-"You my friend are looking for something a little more substantial".
-"Like? And make it simple".
-"Simple... like a radioactive, ah, maniac that kills before he screws. Is that simple enough?"
The low-budget (TV-quality) set in Florida feature "BURNDOWN" plays out like a conventional conspiracy-laced thriller with concerns of meltdown implications, as the mothballed power plant tries to cover up a possible involvement of what points to a radioactive serial killer terrorizing a small town. The investigating sheriff (Peter Firth in laidback mode) is put on vacation due to stepping on the toes of the power plant's influential chief of operations (the robust Hal Orlandini) and that of a leaked story by the sheriff's sly small-time reporter girlfriend (the smoking Cathy Moriarty) implicating them.
I don't know how faithful it's to the source material --- Stuart Collin's novel. But the way it was advertised and the opening nighttime attack sequence kind of makes you believe you are getting a serial killer premise. And I wished they had focused on that side of the story more than they did. The thorough script seems to centre on the scheming going on behind the scenes at the power plant. Even then there's more time showing our sheriff on vacation and kicking back with his girlfriend. Those few, effective moments involving the serial killer created intrigue and unease. We get POV shots, catch glimpses of the killer's mutated hand gushing with green ooze. He claws faces, breaks necks and then the screen freezes on an inverted image of victim's face. It's not until the cops arrive on the scene we see the aftermath.
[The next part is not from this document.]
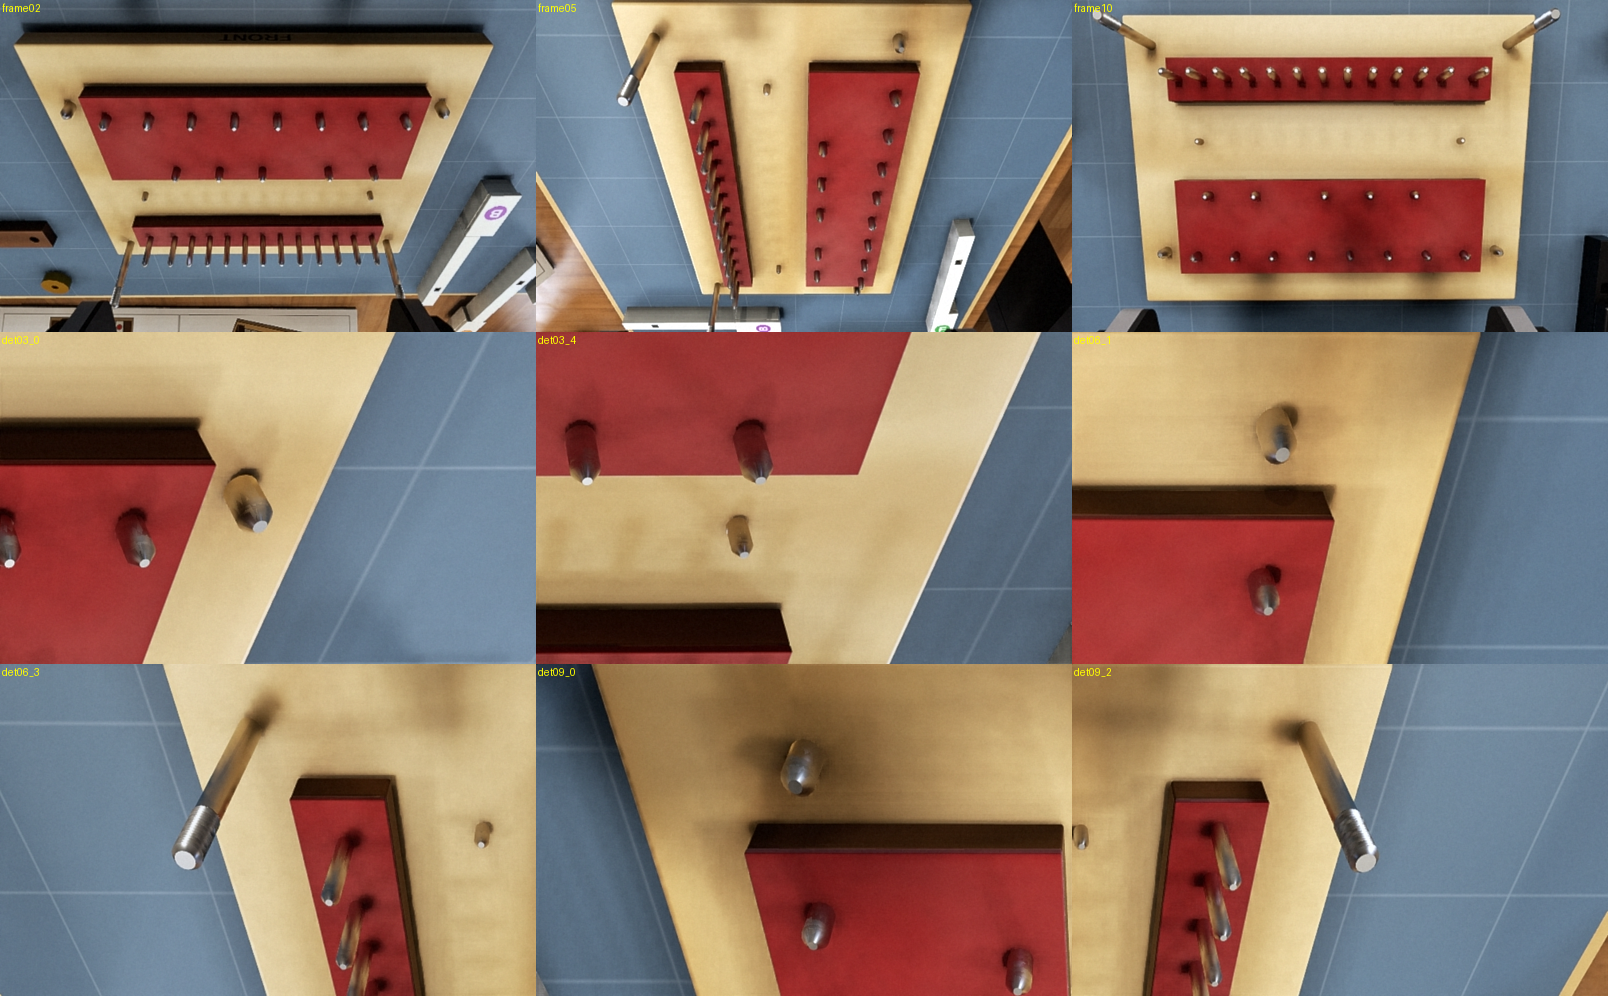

Too bad there's a lot of leisured plotting consisting of surveillance, tailing and securitizing, than anything really resembling suspense. When it comes around to its reveal you can't help but be somewhat unsatisfied with its heavy-handed, if preposterous reasoning and left bemused by the abrupt ending. The actual tone throughout can be a little jarring in what feels like slight moments of morbid humor in the script, yet the material just like the performances do have that going through the motions impression. Context should probably be a lot drearier than what's actually delivered.